Cullen Greenwich jest pisarzem. Poznajemy go tuż po tym, jak ukazuje się jego kolejna książka, a Autor, jego bliscy, znajomi, a przede wszystkim menadżer i wydawca, w sposób mniej lub bardziej oczywisty, czekają na recenzje. Wśród kilku dobrych jest też taka, która mieszka książkę Greenwicha z błotem odmawiając mu jakichkolwiek zdolności pisarskich. Autorem krytycznej recenzji okazuje się być Sherman Waxx.

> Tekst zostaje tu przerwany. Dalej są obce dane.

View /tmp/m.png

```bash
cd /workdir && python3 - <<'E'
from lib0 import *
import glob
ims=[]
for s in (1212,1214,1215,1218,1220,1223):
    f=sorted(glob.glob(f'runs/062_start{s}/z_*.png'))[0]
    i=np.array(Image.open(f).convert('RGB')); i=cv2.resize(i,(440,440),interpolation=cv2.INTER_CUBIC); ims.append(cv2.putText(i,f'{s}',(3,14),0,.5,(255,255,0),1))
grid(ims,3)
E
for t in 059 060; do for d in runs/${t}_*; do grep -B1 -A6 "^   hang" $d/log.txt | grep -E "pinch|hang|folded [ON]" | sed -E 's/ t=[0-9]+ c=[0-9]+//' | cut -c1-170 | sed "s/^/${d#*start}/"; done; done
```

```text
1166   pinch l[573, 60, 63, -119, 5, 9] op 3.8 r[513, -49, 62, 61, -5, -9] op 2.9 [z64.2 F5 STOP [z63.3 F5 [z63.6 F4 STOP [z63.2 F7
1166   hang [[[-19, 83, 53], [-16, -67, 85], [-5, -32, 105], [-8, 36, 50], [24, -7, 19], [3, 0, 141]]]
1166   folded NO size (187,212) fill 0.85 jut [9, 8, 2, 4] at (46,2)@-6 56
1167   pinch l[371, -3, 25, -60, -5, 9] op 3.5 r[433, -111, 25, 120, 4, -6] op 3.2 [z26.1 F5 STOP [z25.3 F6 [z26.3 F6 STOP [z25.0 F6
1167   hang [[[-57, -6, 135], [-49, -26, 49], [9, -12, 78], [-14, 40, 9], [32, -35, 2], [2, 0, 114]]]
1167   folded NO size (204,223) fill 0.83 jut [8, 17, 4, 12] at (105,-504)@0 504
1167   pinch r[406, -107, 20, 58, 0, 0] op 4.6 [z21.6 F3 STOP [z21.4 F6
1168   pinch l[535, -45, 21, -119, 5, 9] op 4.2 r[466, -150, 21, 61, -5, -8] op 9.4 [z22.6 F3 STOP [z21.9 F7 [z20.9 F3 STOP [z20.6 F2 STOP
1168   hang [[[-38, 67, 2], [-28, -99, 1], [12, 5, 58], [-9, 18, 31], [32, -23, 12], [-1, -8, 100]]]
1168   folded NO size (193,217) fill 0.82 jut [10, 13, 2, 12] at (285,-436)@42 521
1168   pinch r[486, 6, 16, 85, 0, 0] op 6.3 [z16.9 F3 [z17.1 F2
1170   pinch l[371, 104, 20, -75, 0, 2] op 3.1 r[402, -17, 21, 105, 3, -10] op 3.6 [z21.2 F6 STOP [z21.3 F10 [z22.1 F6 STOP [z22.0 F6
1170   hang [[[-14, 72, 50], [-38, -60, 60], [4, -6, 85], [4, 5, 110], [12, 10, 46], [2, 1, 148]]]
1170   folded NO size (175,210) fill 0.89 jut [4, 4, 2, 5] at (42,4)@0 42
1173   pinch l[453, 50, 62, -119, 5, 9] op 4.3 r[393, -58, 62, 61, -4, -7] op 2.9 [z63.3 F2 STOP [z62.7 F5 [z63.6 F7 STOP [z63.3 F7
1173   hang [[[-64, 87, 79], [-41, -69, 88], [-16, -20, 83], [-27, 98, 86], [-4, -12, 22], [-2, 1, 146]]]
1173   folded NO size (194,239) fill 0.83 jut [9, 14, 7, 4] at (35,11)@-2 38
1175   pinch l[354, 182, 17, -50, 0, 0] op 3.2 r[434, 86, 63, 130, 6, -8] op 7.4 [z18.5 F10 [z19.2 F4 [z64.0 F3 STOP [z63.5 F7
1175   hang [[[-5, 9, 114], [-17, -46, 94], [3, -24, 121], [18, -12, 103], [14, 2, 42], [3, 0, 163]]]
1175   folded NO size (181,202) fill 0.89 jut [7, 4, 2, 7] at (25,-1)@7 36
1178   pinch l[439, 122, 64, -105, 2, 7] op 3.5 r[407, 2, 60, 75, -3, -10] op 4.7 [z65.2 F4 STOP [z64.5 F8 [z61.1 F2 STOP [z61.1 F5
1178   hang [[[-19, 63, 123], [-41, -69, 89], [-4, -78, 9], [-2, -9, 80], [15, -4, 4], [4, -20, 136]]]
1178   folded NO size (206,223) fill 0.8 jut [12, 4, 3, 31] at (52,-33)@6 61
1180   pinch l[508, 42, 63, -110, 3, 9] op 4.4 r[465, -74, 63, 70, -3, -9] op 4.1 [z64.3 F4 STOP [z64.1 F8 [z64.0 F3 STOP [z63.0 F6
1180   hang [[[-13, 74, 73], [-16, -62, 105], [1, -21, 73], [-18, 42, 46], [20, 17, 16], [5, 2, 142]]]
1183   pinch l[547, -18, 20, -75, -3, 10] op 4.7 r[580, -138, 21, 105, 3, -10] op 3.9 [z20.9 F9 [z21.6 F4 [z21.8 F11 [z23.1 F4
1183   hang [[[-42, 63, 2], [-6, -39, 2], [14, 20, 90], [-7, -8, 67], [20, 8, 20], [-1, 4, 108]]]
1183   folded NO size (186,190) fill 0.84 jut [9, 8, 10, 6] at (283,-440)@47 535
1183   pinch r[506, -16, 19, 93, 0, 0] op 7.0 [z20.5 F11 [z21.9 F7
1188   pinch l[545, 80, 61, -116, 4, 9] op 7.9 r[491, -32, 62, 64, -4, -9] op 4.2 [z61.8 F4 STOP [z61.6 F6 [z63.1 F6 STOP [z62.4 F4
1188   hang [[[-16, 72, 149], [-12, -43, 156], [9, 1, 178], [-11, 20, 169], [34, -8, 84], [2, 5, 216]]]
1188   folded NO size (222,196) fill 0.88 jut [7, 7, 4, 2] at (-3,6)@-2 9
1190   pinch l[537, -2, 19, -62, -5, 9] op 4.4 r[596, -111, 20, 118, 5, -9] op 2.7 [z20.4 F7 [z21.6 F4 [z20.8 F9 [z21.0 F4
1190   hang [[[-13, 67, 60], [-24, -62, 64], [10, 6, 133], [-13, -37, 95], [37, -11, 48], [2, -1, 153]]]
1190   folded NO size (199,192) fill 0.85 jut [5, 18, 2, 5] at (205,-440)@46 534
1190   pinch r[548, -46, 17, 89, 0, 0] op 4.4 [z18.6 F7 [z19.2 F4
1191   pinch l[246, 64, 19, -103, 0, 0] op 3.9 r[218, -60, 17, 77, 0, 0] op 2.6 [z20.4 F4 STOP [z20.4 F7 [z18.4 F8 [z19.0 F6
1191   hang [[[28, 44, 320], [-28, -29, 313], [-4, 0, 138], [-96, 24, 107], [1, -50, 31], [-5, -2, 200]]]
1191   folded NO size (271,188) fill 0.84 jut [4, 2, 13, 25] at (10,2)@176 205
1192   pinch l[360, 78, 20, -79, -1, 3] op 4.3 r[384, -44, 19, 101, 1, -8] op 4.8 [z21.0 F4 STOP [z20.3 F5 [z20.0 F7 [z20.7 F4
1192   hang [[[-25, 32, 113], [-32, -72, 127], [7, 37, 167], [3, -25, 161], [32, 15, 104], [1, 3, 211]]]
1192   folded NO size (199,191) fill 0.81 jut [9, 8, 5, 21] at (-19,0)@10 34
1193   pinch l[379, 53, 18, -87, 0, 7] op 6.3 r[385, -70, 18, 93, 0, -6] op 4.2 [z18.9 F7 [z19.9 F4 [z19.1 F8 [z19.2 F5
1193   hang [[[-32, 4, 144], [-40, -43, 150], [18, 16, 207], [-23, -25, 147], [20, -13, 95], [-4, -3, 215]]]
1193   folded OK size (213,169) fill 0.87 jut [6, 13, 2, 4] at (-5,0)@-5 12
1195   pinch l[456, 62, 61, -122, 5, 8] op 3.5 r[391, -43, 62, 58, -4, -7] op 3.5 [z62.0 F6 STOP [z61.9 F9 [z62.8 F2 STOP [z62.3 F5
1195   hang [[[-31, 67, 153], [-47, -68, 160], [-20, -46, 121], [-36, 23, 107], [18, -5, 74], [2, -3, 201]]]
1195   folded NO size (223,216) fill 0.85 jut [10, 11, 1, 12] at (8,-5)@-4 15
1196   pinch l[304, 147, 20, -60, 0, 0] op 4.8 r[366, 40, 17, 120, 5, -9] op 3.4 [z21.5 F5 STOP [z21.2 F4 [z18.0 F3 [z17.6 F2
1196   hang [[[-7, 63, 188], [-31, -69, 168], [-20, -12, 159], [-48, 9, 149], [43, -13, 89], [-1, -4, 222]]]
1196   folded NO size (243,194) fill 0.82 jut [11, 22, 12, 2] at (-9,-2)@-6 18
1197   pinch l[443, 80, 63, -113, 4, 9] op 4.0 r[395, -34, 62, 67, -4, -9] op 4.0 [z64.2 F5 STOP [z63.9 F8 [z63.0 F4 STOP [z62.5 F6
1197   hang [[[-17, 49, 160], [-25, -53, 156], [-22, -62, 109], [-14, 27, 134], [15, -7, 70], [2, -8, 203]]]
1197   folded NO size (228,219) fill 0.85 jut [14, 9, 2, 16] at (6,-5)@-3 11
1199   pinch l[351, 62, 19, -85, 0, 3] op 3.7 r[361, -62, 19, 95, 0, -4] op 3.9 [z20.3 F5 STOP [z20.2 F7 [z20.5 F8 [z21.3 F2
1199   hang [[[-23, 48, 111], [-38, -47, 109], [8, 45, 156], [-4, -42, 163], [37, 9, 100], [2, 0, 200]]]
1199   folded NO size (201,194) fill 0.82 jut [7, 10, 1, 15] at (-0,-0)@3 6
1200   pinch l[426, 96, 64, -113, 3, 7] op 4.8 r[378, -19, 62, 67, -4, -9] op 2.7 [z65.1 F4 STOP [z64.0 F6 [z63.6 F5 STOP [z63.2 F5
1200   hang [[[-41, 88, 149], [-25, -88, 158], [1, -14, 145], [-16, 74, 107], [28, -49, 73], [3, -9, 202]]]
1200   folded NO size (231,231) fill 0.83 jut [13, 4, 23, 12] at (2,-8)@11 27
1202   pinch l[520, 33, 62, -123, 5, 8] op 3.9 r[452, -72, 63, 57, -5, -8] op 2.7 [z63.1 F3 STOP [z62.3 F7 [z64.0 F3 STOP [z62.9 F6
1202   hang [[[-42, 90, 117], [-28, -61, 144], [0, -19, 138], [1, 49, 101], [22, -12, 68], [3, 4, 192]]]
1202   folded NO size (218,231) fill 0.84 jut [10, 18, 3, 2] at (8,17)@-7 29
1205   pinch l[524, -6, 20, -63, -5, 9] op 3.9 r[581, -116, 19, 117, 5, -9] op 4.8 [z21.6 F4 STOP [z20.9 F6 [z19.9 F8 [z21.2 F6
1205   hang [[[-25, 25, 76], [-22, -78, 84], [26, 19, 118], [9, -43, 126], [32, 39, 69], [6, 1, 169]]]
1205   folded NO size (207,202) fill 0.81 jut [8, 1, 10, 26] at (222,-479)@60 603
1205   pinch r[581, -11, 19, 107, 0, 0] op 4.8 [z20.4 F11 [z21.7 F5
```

Gdy dochodzi do okazjonalnego spotkania pisarza z krytykiem, ten ostatni uznaje to za zamach na własną prywatność i rozpoczyna krucjatę, niestety krwawą, przeciwko Grenwichowi.
Czytałam, czytałam, czytałam i co chwila musiałam sobie przypominać, że to tylko powieść. Co gorsza, co jakiś czas musiałam odkładać książkę i zajmować się czymś innym, by choć na chwilę wyciszyć kłębiące się we mnie emocje. (Co w sumie niewiele dawało, bo nie mogąc czytać książki, myślałam o książce).
Przedziwna zemsta, genialne dziecko i pies o nadprzyrodzonych zdolnościach połączeni kunsztem Deana Koontza w realistyczną powieść sprawiły, że w głowie była mi tylko "Recenzja".